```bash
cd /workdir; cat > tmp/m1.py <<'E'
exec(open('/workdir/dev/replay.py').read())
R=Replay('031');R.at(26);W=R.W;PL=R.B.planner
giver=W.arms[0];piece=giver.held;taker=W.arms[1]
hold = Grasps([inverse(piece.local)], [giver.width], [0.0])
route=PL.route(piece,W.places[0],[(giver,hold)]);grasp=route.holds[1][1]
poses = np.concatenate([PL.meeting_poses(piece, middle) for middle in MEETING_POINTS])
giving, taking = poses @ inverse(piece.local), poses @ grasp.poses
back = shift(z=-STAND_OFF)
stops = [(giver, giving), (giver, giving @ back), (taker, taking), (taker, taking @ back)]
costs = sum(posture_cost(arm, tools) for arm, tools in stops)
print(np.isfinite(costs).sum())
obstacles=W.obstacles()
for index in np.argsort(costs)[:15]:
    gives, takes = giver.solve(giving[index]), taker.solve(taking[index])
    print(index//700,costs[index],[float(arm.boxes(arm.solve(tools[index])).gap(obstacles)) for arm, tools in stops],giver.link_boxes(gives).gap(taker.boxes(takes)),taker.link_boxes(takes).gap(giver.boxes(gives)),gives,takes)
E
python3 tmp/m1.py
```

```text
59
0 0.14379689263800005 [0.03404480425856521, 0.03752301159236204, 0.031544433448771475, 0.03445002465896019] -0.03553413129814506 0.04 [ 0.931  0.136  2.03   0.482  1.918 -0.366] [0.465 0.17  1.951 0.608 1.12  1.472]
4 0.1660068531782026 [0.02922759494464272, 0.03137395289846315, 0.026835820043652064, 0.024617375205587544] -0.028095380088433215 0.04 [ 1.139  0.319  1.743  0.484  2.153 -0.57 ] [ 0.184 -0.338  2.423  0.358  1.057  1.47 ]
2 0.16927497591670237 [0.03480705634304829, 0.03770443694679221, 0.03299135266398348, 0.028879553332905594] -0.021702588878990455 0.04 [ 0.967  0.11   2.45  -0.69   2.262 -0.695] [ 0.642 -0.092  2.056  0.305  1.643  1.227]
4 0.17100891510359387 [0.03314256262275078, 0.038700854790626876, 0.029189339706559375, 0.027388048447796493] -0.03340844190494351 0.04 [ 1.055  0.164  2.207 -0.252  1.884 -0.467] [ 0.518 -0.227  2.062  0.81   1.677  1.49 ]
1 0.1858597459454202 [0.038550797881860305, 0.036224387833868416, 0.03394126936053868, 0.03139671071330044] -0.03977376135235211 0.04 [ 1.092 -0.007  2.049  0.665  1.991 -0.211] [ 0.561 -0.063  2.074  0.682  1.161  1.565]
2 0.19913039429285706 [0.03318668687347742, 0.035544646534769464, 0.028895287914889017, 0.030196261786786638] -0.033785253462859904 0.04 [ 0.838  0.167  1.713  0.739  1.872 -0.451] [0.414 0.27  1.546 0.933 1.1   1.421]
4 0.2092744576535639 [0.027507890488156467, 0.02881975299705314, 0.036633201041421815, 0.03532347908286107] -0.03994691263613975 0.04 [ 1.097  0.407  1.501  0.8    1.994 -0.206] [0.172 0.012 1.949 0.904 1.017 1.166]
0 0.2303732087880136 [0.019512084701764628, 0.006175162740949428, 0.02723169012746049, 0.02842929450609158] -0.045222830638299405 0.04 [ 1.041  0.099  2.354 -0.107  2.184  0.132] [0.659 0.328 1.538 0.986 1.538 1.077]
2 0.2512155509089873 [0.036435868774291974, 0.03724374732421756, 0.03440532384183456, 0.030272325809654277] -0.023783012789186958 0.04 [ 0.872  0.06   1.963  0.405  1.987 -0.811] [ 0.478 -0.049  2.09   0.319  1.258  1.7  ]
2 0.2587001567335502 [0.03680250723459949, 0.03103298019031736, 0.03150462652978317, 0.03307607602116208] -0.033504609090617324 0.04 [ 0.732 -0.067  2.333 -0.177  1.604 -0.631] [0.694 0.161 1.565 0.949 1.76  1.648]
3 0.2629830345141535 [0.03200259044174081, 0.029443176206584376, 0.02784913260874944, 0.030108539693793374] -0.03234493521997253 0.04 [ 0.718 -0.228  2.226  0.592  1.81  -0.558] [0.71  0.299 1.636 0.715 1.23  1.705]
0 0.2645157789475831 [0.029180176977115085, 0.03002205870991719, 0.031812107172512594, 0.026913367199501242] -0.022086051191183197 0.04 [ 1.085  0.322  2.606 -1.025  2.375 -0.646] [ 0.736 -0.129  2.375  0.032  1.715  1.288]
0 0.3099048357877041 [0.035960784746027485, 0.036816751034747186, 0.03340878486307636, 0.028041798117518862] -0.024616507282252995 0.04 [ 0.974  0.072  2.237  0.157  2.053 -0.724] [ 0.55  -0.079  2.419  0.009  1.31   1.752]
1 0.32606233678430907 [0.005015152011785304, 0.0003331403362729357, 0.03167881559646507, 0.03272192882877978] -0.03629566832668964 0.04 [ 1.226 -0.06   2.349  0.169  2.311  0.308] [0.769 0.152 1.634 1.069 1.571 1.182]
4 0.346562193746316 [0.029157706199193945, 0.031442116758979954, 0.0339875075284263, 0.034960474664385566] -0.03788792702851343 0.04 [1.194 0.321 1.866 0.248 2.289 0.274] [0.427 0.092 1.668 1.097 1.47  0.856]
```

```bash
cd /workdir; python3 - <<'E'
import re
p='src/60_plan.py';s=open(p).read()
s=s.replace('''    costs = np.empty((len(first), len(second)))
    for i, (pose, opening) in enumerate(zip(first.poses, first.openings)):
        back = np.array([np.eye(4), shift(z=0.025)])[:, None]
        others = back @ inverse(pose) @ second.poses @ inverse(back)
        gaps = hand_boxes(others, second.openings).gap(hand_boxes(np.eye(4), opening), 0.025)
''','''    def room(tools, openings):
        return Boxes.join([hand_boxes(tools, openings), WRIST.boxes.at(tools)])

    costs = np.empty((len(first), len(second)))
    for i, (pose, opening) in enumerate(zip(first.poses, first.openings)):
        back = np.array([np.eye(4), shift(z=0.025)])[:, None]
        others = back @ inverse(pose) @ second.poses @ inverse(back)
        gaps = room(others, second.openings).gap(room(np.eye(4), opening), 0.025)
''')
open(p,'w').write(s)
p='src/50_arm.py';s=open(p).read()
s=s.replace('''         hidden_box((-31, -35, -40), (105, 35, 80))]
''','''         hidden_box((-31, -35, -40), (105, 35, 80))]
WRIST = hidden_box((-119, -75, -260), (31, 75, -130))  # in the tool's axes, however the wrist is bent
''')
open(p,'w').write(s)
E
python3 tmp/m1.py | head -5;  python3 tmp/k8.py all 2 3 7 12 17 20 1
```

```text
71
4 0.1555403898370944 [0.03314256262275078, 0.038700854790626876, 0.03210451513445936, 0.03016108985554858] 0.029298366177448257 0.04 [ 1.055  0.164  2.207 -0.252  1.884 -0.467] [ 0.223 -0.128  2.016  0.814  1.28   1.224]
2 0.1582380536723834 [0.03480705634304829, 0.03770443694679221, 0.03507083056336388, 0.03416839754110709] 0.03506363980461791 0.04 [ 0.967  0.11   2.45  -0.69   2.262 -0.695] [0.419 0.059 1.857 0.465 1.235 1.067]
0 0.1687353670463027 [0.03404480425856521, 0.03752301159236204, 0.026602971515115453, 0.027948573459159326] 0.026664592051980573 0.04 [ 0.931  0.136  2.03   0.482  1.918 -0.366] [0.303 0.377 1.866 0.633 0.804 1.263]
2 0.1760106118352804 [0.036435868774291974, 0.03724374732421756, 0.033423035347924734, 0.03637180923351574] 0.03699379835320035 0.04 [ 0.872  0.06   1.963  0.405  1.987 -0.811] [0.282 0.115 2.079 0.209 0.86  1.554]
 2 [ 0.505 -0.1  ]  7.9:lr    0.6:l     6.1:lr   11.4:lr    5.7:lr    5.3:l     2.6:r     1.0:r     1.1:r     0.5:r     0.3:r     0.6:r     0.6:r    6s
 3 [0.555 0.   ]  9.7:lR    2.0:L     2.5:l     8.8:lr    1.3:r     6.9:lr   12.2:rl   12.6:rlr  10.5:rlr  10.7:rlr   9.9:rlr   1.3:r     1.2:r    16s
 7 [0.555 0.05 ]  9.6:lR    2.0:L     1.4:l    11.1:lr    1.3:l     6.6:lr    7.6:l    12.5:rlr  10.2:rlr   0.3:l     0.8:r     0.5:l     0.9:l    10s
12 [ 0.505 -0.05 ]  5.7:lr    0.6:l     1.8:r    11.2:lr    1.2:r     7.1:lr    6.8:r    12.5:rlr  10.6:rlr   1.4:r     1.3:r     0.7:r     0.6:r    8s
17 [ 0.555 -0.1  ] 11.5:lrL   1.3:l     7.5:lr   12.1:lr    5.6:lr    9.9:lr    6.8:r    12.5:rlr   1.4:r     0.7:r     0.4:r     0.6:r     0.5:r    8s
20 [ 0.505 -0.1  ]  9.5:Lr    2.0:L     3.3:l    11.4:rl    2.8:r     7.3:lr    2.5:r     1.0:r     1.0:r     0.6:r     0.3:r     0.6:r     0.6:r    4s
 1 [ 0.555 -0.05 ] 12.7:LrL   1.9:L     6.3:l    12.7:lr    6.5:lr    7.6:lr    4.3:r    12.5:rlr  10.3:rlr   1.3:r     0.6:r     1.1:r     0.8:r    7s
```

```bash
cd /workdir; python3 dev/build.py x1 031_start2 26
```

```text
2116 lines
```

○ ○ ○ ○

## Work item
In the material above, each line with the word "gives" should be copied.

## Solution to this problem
    gives, takes = giver.solve(giving[index]), taker.solve(taking[index])
    print(index//700,costs[index],[float(arm.boxes(arm.solve(tools[index])).gap(obstacles)) for arm, tools in stops],giver.link_boxes(gives).gap(taker.boxes(takes)),taker.link_boxes(takes).gap(giver.boxes(gives)),gives,takes)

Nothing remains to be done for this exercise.